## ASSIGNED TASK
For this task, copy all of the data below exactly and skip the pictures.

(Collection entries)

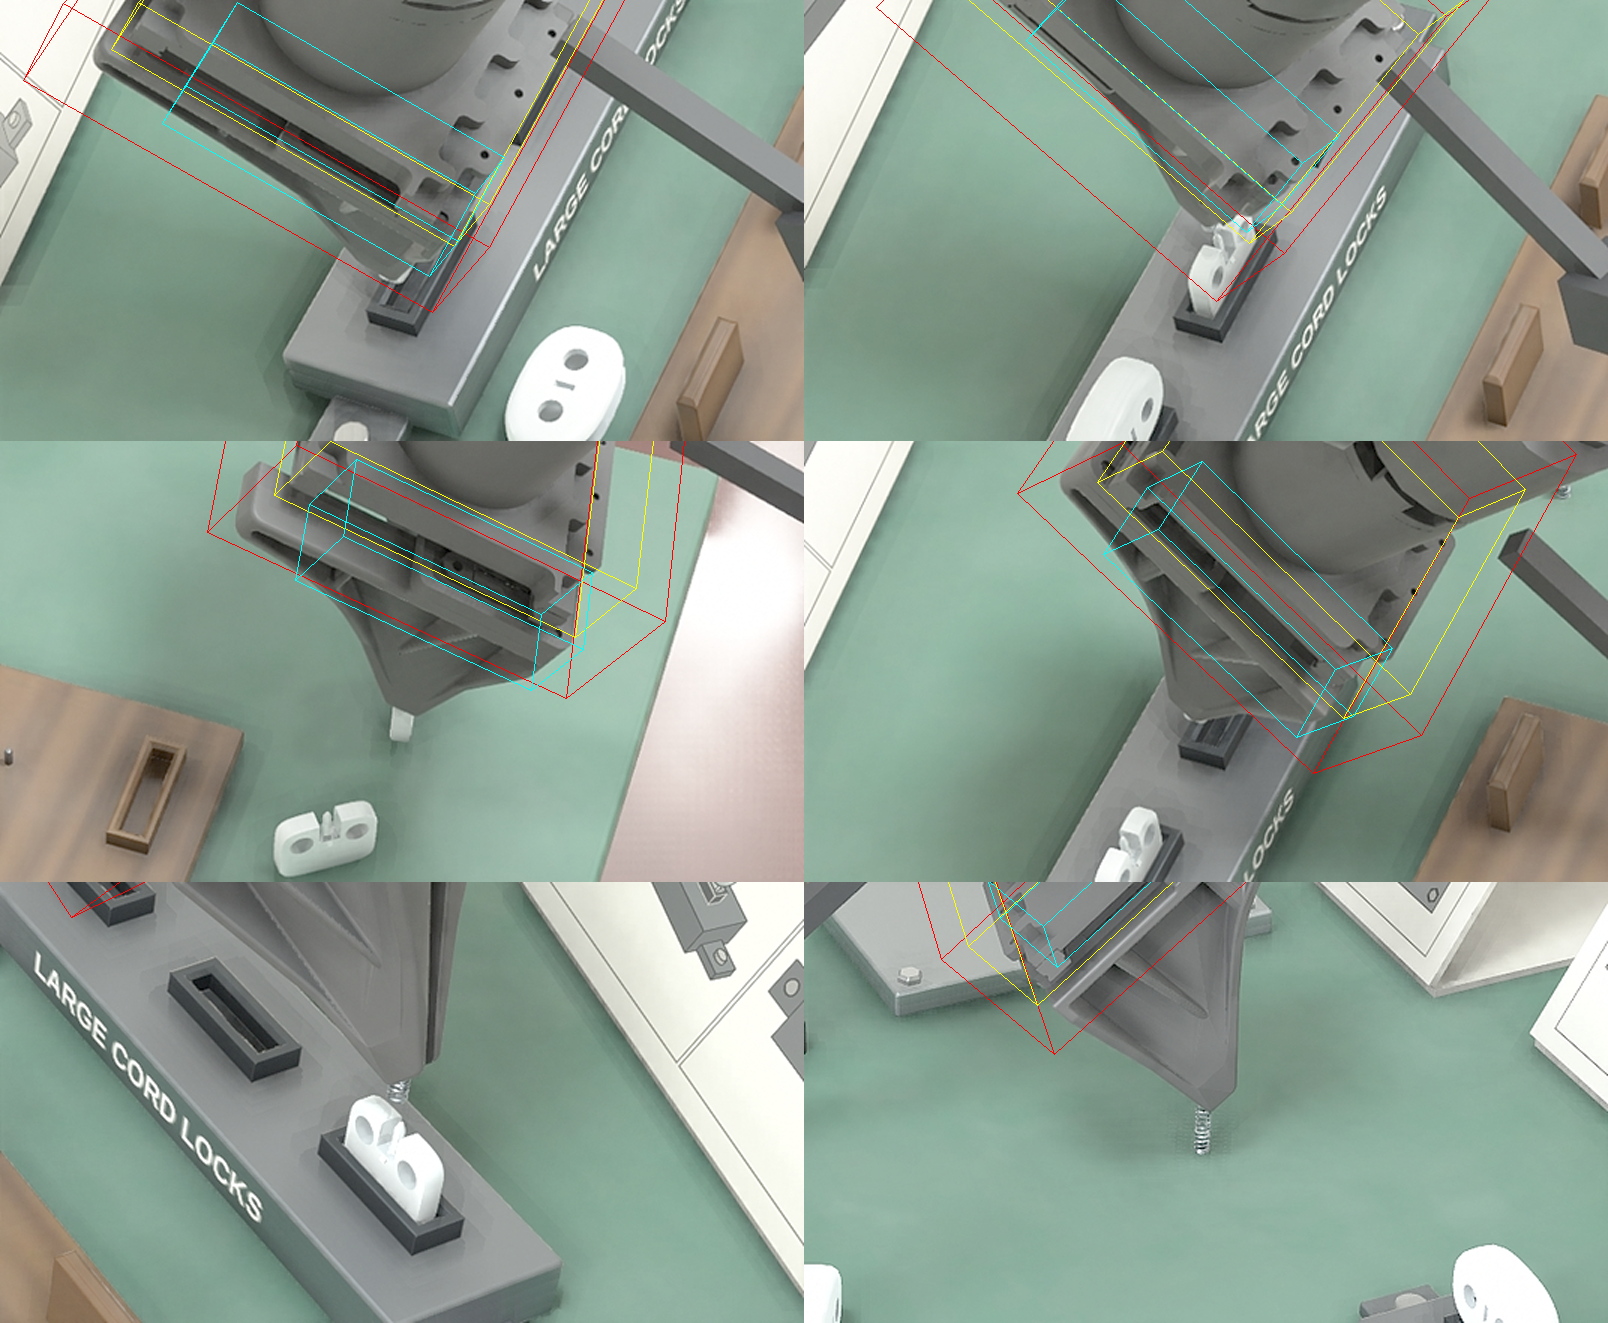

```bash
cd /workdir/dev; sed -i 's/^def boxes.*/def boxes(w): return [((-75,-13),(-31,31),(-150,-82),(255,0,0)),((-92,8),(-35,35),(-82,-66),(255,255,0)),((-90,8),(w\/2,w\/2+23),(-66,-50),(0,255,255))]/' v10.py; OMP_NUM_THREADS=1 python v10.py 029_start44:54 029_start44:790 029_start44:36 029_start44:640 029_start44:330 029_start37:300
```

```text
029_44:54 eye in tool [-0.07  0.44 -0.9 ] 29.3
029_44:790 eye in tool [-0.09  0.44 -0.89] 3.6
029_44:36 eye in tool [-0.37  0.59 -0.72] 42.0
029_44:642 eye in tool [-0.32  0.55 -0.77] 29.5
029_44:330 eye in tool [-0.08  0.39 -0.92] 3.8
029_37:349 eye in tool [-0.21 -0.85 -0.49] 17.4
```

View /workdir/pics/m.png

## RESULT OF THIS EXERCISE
```bash
cd /workdir/dev; sed -i 's/^def boxes.*/def boxes(w): return [((-75,-13),(-31,31),(-150,-82),(255,0,0)),((-92,8),(-35,35),(-82,-66),(255,255,0)),((-90,8),(w\/2,w\/2+23),(-66,-50),(0,255,255))]/' v10.py; OMP_NUM_THREADS=1 python v10.py 029_start44:54 029_start44:790 029_start44:36 029_start44:640 029_start44:330 029_start37:300
```

```text
029_44:54 eye in tool [-0.07  0.44 -0.9 ] 29.3
029_44:790 eye in tool [-0.09  0.44 -0.89] 3.6
029_44:36 eye in tool [-0.37  0.59 -0.72] 42.0
029_44:642 eye in tool [-0.32  0.55 -0.77] 29.5
029_44:330 eye in tool [-0.08  0.39 -0.92] 3.8
029_37:349 eye in tool [-0.21 -0.85 -0.49] 17.4
```

View /workdir/pics/m.png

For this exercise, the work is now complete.